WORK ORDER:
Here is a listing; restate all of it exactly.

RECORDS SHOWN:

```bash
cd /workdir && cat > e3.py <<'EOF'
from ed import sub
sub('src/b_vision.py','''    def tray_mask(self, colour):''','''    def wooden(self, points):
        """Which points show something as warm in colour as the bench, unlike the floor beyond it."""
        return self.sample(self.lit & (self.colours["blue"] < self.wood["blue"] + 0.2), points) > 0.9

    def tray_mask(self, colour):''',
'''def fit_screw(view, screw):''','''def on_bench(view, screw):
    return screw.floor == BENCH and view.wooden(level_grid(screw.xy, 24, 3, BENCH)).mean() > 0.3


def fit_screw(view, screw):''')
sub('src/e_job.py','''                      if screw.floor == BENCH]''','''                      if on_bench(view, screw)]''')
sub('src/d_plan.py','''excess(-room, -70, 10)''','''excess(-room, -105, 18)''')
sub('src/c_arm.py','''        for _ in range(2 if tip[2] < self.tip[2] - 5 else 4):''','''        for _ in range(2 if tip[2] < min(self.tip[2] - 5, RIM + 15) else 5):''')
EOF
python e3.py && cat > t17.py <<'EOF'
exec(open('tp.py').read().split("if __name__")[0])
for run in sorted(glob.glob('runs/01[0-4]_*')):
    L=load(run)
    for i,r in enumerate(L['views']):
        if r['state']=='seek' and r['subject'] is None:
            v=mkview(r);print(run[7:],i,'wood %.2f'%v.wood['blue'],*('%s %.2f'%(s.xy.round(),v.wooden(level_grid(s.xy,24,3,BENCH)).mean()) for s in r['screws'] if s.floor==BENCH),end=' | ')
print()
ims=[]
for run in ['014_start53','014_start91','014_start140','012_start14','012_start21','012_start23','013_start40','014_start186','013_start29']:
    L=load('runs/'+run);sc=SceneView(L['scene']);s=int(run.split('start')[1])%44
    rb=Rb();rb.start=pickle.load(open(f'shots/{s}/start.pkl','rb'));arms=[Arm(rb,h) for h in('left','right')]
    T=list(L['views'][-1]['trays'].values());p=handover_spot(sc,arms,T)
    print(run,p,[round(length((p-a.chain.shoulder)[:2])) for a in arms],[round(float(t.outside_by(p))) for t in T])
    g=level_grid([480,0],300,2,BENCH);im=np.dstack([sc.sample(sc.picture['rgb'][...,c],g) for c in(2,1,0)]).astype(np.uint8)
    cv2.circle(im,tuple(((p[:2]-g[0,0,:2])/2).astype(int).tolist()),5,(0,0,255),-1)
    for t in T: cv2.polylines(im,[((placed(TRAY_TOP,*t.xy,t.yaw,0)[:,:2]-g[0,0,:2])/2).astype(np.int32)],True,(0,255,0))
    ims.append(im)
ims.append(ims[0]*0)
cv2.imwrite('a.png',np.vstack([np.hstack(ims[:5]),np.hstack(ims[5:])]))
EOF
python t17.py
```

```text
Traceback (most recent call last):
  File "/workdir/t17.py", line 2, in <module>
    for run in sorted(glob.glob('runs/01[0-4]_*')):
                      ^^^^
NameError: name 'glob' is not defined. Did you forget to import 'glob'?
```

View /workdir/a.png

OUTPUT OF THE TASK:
```bash
cd /workdir && cat > e3.py <<'EOF'
from ed import sub
sub('src/b_vision.py','''    def tray_mask(self, colour):''','''    def wooden(self, points):
        """Which points show something as warm in colour as the bench, unlike the floor beyond it."""
        return self.sample(self.lit & (self.colours["blue"] < self.wood["blue"] + 0.2), points) > 0.9

    def tray_mask(self, colour):''',
'''def fit_screw(view, screw):''','''def on_bench(view, screw):
    return screw.floor == BENCH and view.wooden(level_grid(screw.xy, 24, 3, BENCH)).mean() > 0.3


def fit_screw(view, screw):''')
sub('src/e_job.py','''                      if screw.floor == BENCH]''','''                      if on_bench(view, screw)]''')
sub('src/d_plan.py','''excess(-room, -70, 10)''','''excess(-room, -105, 18)''')
sub('src/c_arm.py','''        for _ in range(2 if tip[2] < self.tip[2] - 5 else 4):''','''        for _ in range(2 if tip[2] < min(self.tip[2] - 5, RIM + 15) else 5):''')
EOF
python e3.py && cat > t17.py <<'EOF'
exec(open('tp.py').read().split("if __name__")[0])
for run in sorted(glob.glob('runs/01[0-4]_*')):
    L=load(run)
    for i,r in enumerate(L['views']):
        if r['state']=='seek' and r['subject'] is None:
            v=mkview(r);print(run[7:],i,'wood %.2f'%v.wood['blue'],*('%s %.2f'%(s.xy.round(),v.wooden(level_grid(s.xy,24,3,BENCH)).mean()) for s in r['screws'] if s.floor==BENCH),end=' | ')
print()
ims=[]
for run in ['014_start53','014_start91','014_start140','012_start14','012_start21','012_start23','013_start40','014_start186','013_start29']:
    L=load('runs/'+run);sc=SceneView(L['scene']);s=int(run.split('start')[1])%44
    rb=Rb();rb.start=pickle.load(open(f'shots/{s}/start.pkl','rb'));arms=[Arm(rb,h) for h in('left','right')]
    T=list(L['views'][-1]['trays'].values());p=handover_spot(sc,arms,T)
    print(run,p,[round(length((p-a.chain.shoulder)[:2])) for a in arms],[round(float(t.outside_by(p))) for t in T])
    g=level_grid([480,0],300,2,BENCH);im=np.dstack([sc.sample(sc.picture['rgb'][...,c],g) for c in(2,1,0)]).astype(np.uint8)
    cv2.circle(im,tuple(((p[:2]-g[0,0,:2])/2).astype(int).tolist()),5,(0,0,255),-1)
    for t in T: cv2.polylines(im,[((placed(TRAY_TOP,*t.xy,t.yaw,0)[:,:2]-g[0,0,:2])/2).astype(np.int32)],True,(0,255,0))
    ims.append(im)
ims.append(ims[0]*0)
cv2.imwrite('a.png',np.vstack([np.hstack(ims[:5]),np.hstack(ims[5:])]))
EOF
python t17.py
```

```text
Traceback (most recent call last):
  File "/workdir/t17.py", line 2, in <module>
    for run in sorted(glob.glob('runs/01[0-4]_*')):
                      ^^^^
NameError: name 'glob' is not defined. Did you forget to import 'glob'?
```

View /workdir/a.png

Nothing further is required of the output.